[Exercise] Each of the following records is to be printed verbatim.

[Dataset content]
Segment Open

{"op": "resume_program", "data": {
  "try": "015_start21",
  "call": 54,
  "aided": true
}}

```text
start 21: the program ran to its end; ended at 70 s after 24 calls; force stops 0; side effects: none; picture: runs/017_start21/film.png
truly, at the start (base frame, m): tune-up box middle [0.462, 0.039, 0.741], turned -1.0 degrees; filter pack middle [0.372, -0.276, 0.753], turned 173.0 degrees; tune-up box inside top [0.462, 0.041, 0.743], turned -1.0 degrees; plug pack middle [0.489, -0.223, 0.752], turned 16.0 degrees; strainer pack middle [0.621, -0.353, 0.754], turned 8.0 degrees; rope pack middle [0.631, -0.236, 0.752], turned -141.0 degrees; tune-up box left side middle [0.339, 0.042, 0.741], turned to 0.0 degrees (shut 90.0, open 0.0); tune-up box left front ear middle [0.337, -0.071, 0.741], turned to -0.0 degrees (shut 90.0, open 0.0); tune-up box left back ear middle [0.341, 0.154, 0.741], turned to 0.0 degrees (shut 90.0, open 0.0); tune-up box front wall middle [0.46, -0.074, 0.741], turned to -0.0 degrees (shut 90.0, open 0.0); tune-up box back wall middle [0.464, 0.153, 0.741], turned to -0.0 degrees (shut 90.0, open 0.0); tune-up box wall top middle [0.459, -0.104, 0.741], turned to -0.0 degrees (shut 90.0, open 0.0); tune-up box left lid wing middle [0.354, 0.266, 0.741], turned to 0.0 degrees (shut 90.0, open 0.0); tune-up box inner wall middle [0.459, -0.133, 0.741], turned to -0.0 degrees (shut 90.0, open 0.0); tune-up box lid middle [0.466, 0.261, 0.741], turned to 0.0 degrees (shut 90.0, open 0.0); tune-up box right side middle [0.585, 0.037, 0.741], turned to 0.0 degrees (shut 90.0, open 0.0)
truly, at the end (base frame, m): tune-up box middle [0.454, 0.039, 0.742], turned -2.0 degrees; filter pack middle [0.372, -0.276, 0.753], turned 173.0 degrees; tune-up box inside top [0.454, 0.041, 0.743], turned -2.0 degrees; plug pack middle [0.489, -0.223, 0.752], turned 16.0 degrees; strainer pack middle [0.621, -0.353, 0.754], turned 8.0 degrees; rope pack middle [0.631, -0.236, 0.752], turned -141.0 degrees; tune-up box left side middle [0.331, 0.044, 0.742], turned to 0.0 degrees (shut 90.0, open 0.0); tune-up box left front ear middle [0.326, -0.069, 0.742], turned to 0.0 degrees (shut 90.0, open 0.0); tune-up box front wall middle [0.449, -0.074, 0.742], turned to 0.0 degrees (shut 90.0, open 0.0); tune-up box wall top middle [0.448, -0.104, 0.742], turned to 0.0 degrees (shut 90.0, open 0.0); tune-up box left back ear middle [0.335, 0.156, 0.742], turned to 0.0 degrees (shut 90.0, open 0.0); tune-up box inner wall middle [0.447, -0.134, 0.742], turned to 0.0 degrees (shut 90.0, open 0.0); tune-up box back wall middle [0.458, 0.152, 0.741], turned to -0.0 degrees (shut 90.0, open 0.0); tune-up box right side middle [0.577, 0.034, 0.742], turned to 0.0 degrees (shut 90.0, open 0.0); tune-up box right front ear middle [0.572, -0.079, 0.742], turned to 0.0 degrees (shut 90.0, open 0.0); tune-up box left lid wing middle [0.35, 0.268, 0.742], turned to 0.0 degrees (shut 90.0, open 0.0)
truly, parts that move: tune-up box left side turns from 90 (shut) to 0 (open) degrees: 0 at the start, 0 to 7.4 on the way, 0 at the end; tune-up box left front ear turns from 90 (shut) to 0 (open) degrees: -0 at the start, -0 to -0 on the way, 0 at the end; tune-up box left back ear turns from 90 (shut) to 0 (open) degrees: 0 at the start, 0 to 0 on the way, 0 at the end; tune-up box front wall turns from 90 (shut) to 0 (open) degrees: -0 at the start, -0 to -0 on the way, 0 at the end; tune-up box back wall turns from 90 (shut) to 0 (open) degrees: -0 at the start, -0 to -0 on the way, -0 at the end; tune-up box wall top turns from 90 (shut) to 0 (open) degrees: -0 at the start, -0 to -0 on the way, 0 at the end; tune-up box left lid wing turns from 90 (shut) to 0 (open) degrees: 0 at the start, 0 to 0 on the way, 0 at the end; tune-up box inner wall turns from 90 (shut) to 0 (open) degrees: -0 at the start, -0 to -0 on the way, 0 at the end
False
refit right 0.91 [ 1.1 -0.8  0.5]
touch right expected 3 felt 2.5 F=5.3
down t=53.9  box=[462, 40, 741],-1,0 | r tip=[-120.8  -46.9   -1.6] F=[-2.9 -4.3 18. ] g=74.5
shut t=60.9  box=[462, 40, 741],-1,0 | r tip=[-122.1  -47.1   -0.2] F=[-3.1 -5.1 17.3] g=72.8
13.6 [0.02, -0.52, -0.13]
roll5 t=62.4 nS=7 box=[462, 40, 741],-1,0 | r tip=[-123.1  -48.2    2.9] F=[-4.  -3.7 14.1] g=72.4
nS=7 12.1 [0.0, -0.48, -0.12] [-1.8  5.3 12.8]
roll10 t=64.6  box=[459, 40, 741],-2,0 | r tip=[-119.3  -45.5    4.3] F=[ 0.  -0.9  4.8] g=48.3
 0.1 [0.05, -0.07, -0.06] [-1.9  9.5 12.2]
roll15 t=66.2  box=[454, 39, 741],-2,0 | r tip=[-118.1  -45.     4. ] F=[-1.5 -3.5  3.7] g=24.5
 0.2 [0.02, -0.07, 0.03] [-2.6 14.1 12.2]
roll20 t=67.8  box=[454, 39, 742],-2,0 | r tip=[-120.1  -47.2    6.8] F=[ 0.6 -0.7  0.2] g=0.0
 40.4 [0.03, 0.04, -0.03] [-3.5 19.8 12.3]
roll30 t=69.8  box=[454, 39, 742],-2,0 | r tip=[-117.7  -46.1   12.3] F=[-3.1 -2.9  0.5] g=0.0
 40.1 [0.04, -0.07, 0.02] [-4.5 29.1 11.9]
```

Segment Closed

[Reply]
{"op": "resume_program", "data": {
  "try": "015_start21",
  "call": 54,
  "aided": true
}}

```text
start 21: the program ran to its end; ended at 70 s after 24 calls; force stops 0; side effects: none; picture: runs/017_start21/film.png
truly, at the start (base frame, m): tune-up box middle [0.462, 0.039, 0.741], turned -1.0 degrees; filter pack middle [0.372, -0.276, 0.753], turned 173.0 degrees; tune-up box inside top [0.462, 0.041, 0.743], turned -1.0 degrees; plug pack middle [0.489, -0.223, 0.752], turned 16.0 degrees; strainer pack middle [0.621, -0.353, 0.754], turned 8.0 degrees; rope pack middle [0.631, -0.236, 0.752], turned -141.0 degrees; tune-up box left side middle [0.339, 0.042, 0.741], turned to 0.0 degrees (shut 90.0, open 0.0); tune-up box left front ear middle [0.337, -0.071, 0.741], turned to -0.0 degrees (shut 90.0, open 0.0); tune-up box left back ear middle [0.341, 0.154, 0.741], turned to 0.0 degrees (shut 90.0, open 0.0); tune-up box front wall middle [0.46, -0.074, 0.741], turned to -0.0 degrees (shut 90.0, open 0.0); tune-up box back wall middle [0.464, 0.153, 0.741], turned to -0.0 degrees (shut 90.0, open 0.0); tune-up box wall top middle [0.459, -0.104, 0.741], turned to -0.0 degrees (shut 90.0, open 0.0); tune-up box left lid wing middle [0.354, 0.266, 0.741], turned to 0.0 degrees (shut 90.0, open 0.0); tune-up box inner wall middle [0.459, -0.133, 0.741], turned to -0.0 degrees (shut 90.0, open 0.0); tune-up box lid middle [0.466, 0.261, 0.741], turned to 0.0 degrees (shut 90.0, open 0.0); tune-up box right side middle [0.585, 0.037, 0.741], turned to 0.0 degrees (shut 90.0, open 0.0)
truly, at the end (base frame, m): tune-up box middle [0.454, 0.039, 0.742], turned -2.0 degrees; filter pack middle [0.372, -0.276, 0.753], turned 173.0 degrees; tune-up box inside top [0.454, 0.041, 0.743], turned -2.0 degrees; plug pack middle [0.489, -0.223, 0.752], turned 16.0 degrees; strainer pack middle [0.621, -0.353, 0.754], turned 8.0 degrees; rope pack middle [0.631, -0.236, 0.752], turned -141.0 degrees; tune-up box left side middle [0.331, 0.044, 0.742], turned to 0.0 degrees (shut 90.0, open 0.0); tune-up box left front ear middle [0.326, -0.069, 0.742], turned to 0.0 degrees (shut 90.0, open 0.0); tune-up box front wall middle [0.449, -0.074, 0.742], turned to 0.0 degrees (shut 90.0, open 0.0); tune-up box wall top middle [0.448, -0.104, 0.742], turned to 0.0 degrees (shut 90.0, open 0.0); tune-up box left back ear middle [0.335, 0.156, 0.742], turned to 0.0 degrees (shut 90.0, open 0.0); tune-up box inner wall middle [0.447, -0.134, 0.742], turned to 0.0 degrees (shut 90.0, open 0.0); tune-up box back wall middle [0.458, 0.152, 0.741], turned to -0.0 degrees (shut 90.0, open 0.0); tune-up box right side middle [0.577, 0.034, 0.742], turned to 0.0 degrees (shut 90.0, open 0.0); tune-up box right front ear middle [0.572, -0.079, 0.742], turned to 0.0 degrees (shut 90.0, open 0.0); tune-up box left lid wing middle [0.35, 0.268, 0.742], turned to 0.0 degrees (shut 90.0, open 0.0)
truly, parts that move: tune-up box left side turns from 90 (shut) to 0 (open) degrees: 0 at the start, 0 to 7.4 on the way, 0 at the end; tune-up box left front ear turns from 90 (shut) to 0 (open) degrees: -0 at the start, -0 to -0 on the way, 0 at the end; tune-up box left back ear turns from 90 (shut) to 0 (open) degrees: 0 at the start, 0 to 0 on the way, 0 at the end; tune-up box front wall turns from 90 (shut) to 0 (open) degrees: -0 at the start, -0 to -0 on the way, 0 at the end; tune-up box back wall turns from 90 (shut) to 0 (open) degrees: -0 at the start, -0 to -0 on the way, -0 at the end; tune-up box wall top turns from 90 (shut) to 0 (open) degrees: -0 at the start, -0 to -0 on the way, 0 at the end; tune-up box left lid wing turns from 90 (shut) to 0 (open) degrees: 0 at the start, 0 to 0 on the way, 0 at the end; tune-up box inner wall turns from 90 (shut) to 0 (open) degrees: -0 at the start, -0 to -0 on the way, 0 at the end
False
refit right 0.91 [ 1.1 -0.8  0.5]
touch right expected 3 felt 2.5 F=5.3
down t=53.9  box=[462, 40, 741],-1,0 | r tip=[-120.8  -46.9   -1.6] F=[-2.9 -4.3 18. ] g=74.5
shut t=60.9  box=[462, 40, 741],-1,0 | r tip=[-122.1  -47.1   -0.2] F=[-3.1 -5.1 17.3] g=72.8
13.6 [0.02, -0.52, -0.13]
roll5 t=62.4 nS=7 box=[462, 40, 741],-1,0 | r tip=[-123.1  -48.2    2.9] F=[-4.  -3.7 14.1] g=72.4
nS=7 12.1 [0.0, -0.48, -0.12] [-1.8  5.3 12.8]
roll10 t=64.6  box=[459, 40, 741],-2,0 | r tip=[-119.3  -45.5    4.3] F=[ 0.  -0.9  4.8] g=48.3
 0.1 [0.05, -0.07, -0.06] [-1.9  9.5 12.2]
roll15 t=66.2  box=[454, 39, 741],-2,0 | r tip=[-118.1  -45.     4. ] F=[-1.5 -3.5  3.7] g=24.5
 0.2 [0.02, -0.07, 0.03] [-2.6 14.1 12.2]
roll20 t=67.8  box=[454, 39, 742],-2,0 | r tip=[-120.1  -47.2    6.8] F=[ 0.6 -0.7  0.2] g=0.0
 40.4 [0.03, 0.04, -0.03] [-3.5 19.8 12.3]
roll30 t=69.8  box=[454, 39, 742],-2,0 | r tip=[-117.7  -46.1   12.3] F=[-3.1 -2.9  0.5] g=0.0
 40.1 [0.04, -0.07, 0.02] [-4.5 29.1 11.9]
```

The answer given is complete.